«La pasión de Cristo», un escándalo para trastornar los cimientos de nuestro conformismo
Como contrapunto de El Evangelio según San Mateo, de Pasolini, no se nos ocurre mejor título que La Pasión de Cristo (2004), la película de Mel Gibson que, en el momento de su estreno, desató los vituperios más furibundos y epilépticos entre los biempensantes. Especialmente llamativo nos resultó entonces que, para condenar la violencia perturbadora que asomaba a algunas secuencias de La Pasión de Cristo, sus detractores sacaran mucho en romería la obra citada de Pier Paolo Pasolini, oponiéndola al 'tremendismo' de Gibson.
Cuando lo cierto es que Pasolini cuenta en su filmografía con alguno de los títulos más insoportablemente violentos de la historia del cine, como Saló o los 120 días de Sodoma, donde la adaptación del Marqués de Sade servía como vehículo de denuncia del fascismo. Y es que en este mundo podrido el uso iconográfico de la violencia resulta admisible si se emplea para ilustrar un alegato antifascista o antibélico; en cambio, produce escándalo en un alegato cristiano.
Por los mismos días en que se estrenaba La Pasión de Cristo lo hicieron también títulos pululantes de aberraciones como La pianista de Michael Haneke o Irreversible de Gaspar Noé, por supuesto bendecidos por los ditirambos de la misma cofradía que puso a caer de un burro la obra maestra de Gibson. Pero los vituperios que entonces cayeron sobre Gibson no eran causados por su verismo violento, sino por mostrar la insoportable imagen de un Dios encarnado que se inmola para redimir a los hombres; pues el mingafrigidismo moderno considera que todo sufrimiento es estéril y repudia la idea del sacrificio, mucho más si tal sacrificio es divino. Es misión legítima y necesaria del verdadero arte golpearnos sin remilgos, trastornar los cimientos de nuestro conformismo y actuar como una Gorgona que nos petrifica de horror. Y en este sentido, la película de Mel Gibson logra plenamente su misión artística.
Para añadir un poco de pimienta al guiso, se pretendió que La Pasión de Cristo era un panfleto antisemita (y todo por reproducir el clamor de los judíos ante el pretorio, tal como se recoge en los Evangelios: «Caiga su sangre sobre nosotros y sobre nuestros hijos»). Lo cual, tratándose de una película que recoge entre sus fotogramas pasajes de la vida terrenal de Jesucristo tan significativos como la predicación del amor a los enemigos, es cuando menos pintoresco.
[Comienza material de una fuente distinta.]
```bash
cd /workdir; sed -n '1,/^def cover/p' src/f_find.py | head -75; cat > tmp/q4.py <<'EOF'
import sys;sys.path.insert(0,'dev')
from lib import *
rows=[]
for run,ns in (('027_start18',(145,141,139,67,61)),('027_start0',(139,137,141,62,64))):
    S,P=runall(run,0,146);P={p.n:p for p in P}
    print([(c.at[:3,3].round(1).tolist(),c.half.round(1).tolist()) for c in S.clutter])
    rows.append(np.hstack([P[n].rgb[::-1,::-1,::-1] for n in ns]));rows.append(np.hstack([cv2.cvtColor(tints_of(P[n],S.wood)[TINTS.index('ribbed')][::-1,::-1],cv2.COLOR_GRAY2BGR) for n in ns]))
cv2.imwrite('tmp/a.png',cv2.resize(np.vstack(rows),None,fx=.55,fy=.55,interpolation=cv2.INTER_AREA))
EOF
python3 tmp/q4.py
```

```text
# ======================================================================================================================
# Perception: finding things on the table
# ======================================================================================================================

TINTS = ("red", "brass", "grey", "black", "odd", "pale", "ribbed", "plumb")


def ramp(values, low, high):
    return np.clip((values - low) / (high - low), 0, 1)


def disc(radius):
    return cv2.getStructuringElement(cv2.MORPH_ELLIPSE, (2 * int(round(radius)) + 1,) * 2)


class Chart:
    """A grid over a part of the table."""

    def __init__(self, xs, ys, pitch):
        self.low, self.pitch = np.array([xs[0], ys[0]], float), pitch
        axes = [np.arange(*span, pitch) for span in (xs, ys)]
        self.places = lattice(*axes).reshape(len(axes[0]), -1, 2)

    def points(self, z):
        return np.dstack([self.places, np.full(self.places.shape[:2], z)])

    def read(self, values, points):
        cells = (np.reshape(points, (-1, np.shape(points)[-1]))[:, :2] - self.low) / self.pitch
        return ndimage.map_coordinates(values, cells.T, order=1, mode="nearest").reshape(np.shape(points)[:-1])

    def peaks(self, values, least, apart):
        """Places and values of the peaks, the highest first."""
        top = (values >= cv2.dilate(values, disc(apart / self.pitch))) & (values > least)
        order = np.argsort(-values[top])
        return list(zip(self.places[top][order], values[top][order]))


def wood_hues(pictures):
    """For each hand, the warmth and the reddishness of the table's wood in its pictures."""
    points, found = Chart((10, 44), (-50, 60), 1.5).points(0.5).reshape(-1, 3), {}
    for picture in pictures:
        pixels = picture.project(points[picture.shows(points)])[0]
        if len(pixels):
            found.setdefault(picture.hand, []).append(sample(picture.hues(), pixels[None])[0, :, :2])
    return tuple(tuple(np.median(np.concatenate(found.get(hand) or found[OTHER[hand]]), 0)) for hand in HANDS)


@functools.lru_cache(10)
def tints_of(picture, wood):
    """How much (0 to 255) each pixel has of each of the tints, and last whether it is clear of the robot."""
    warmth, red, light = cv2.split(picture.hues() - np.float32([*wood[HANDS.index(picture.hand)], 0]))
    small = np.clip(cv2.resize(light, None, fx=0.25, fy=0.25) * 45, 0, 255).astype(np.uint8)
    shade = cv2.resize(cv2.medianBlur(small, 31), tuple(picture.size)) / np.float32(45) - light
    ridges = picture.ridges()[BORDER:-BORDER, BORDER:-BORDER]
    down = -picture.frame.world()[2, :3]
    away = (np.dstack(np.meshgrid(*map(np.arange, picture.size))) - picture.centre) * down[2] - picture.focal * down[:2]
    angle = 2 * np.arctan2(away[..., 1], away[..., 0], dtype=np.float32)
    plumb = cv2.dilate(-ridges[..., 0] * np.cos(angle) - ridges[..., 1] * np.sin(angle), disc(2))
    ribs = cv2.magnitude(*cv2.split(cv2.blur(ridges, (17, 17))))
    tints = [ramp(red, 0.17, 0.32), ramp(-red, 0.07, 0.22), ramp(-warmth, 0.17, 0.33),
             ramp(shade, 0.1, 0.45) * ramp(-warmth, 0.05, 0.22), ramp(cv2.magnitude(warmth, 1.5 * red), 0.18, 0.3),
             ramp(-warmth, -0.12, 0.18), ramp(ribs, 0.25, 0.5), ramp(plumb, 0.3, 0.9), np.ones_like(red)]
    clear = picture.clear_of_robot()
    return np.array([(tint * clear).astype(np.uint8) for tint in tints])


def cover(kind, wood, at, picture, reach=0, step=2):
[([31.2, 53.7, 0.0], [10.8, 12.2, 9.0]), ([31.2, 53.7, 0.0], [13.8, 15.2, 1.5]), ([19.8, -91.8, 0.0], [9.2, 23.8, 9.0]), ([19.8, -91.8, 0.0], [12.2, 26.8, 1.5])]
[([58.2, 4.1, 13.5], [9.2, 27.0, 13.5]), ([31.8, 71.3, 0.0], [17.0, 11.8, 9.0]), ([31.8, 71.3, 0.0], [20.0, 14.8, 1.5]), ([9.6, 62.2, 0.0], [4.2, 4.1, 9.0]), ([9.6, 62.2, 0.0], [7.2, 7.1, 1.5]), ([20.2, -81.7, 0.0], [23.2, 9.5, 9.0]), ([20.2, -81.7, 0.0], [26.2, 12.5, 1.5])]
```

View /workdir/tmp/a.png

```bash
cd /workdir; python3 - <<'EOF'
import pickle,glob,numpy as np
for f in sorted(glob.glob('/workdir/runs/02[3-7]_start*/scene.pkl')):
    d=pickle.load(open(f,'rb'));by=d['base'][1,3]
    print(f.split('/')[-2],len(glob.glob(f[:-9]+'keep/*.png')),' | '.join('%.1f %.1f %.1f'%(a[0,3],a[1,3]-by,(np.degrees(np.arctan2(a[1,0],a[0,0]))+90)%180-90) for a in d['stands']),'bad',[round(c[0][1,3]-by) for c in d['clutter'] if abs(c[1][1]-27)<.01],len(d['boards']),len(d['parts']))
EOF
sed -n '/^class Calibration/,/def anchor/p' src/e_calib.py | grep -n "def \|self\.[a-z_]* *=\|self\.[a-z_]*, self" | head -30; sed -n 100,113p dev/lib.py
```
A la postre, queda demostrado que La Pasión de Cristo ofende por su catolicismo militante, que se manifiesta, sobre todo, en su tratamiento de la figura de la Virgen María (interpretada por Maia Morgenstern), cuyo sufrimiento sereno depara algunos de los momentos más memorables de la película, también los más originales; pues aunque Gibson sigue casi al dedillo los Evangelios y las visiones de la agustina Ana Catalina Emmerich, se permite algunas licencias creativas muy enriquecedoras.
Así ocurre, por ejemplo, cuando María se prosterna y pega la oreja al pavimento y extiende los brazos sobre él, como si lo quisiera abrazar; un pudoroso movimiento de cámara nos muestra que, justamente debajo de ese lugar, se halla Jesús, aherrojado en una mazmorra.
Así ocurre también cuando María, transida de dolor, presencia una de las caídas de su Hijo, aplastado por el peso de la cruz; entonces Gibson intercala un flash-back en el que Jesús, todavía niño, se tropieza mientras corretea y se pega un morrón, lo que obliga a María a correr a su lado, para consolar su llanto.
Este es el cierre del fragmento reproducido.